Tuttavia, qualora tra russi ed americani si dovesse invece giungere ad una qualche forma d'intesa, per quanto debitamente rivista rispetto ai suoi termini attuali, per molti tra Stati Uniti ed Europa sarà una buona occasione per ripulirsi la faccia. Ad esempio, molti potranno pur sempre dire che la guerra sia terminata solo per merito di Trump, che ha voluto dar questa soddisfazione ai russi come si farebbe con dei bambini viziati, così che se ne stiano buoni e la smettano di dar fastidio, magari anche altrove. Dopotutto abbiamo un mondo dell'informazione molto allenato a far di queste capriole; e, quanto alla controinformazione, meglio il più delle volte stender un velo pietoso. Il bello è che nel frattempo, invece, almeno per l'Europa la guerra continuerà: quel che è peggio, anche qualora in Ucraina non si dovesse davvero più tirare un colpo. Il piano ReArm Europe infatti è di per sé un'opera assai ben pianificata e premeditata, pure troppo per presentarsi come un progetto tanto improvvisato, volto come già abbiamo detto a creare un immenso "stipendificio" a spese della collettività per le fortune di mediatori, consulenti, think tank, militari e produttori; un grande mostro burocratico prima ancora che militare, "manna dal cielo" per le grandi imprese americane ormai saldamente in joint-venture con le loro omologhe europee del campo militare.

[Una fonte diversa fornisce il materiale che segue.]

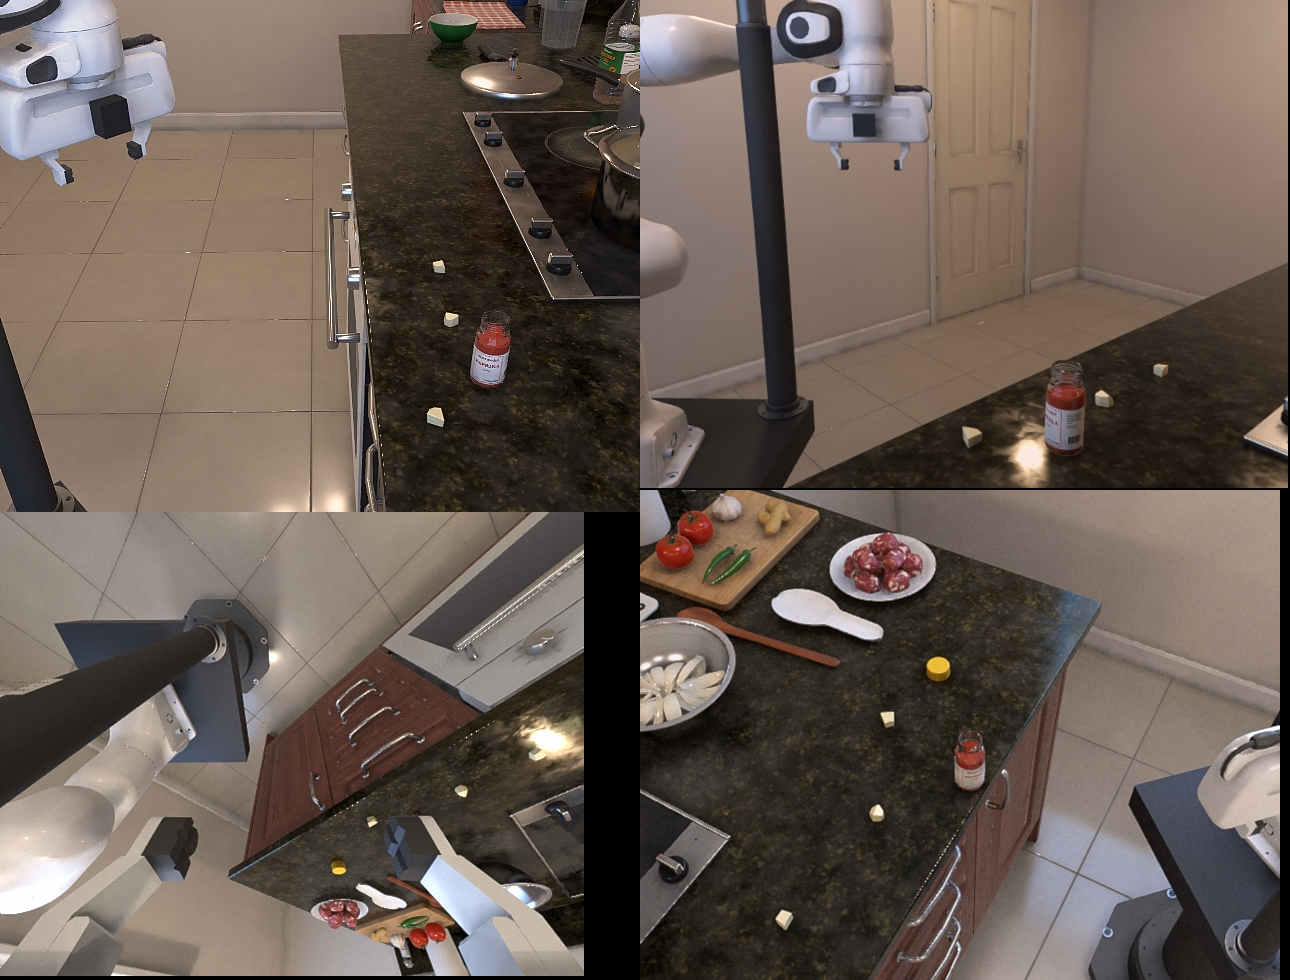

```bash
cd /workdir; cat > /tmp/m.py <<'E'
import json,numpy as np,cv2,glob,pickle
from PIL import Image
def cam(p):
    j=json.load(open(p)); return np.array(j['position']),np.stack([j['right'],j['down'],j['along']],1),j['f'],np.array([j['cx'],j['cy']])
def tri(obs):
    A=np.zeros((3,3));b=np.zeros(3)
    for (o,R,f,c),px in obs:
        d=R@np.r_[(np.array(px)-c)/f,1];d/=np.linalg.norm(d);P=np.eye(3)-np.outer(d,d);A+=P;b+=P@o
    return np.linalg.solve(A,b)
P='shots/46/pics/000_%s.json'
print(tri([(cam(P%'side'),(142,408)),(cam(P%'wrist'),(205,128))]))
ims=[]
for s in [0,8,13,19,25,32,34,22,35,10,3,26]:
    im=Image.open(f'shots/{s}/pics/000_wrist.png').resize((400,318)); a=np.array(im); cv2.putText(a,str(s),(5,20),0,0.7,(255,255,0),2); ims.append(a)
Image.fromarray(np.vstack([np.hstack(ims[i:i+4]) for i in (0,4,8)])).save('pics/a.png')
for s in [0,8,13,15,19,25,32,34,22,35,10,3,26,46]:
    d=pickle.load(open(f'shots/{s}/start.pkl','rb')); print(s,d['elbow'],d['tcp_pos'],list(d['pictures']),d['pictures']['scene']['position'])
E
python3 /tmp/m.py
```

In tal modo l'Europa continuerà a travasare fior di capitali verso gli Stati Uniti, garantendo loro il raggiungimento di sempre più sostanziose e redditizie masse critiche per l'apparato militar-industriale con cui prepararsi ai confronti strategici del futuro, in primo luogo con la Cina, ma non solo, dalla cosiddetta area dell'Indo-Pacifico allo stesso Continente Africano, dall'Artide all'Oceania, ed oltre. Nel frattempo, però, si parlerà di Trump come di un "presidente di pace"; anche se nel mentre, nel mondo, la conflittualità non sarà certo venuta meno, a cominciare da quella che reca proprio timbro e firma americani. Dopotutto i conflitti che oggi vediamo in corso in Africa Centrale e in alcune aree dell'Africa Orientale, da sud della regione dei Grandi Laghi alla Valle del Nilo e al Corno d'Africa, insieme a quanto in atto nell'est della RD Congo, sono proprio guerre israelo-americane. E pure in Medio Oriente, checché se ne dica, è ancora guerra israelo-americana quella che oggi vediamo combattersi in Siria, per interposta persona, tra Teheran e l'asse Washington-Tel Aviv. Proprio a quest'ultima dedicheremo a breve un nuovo articolo mirato.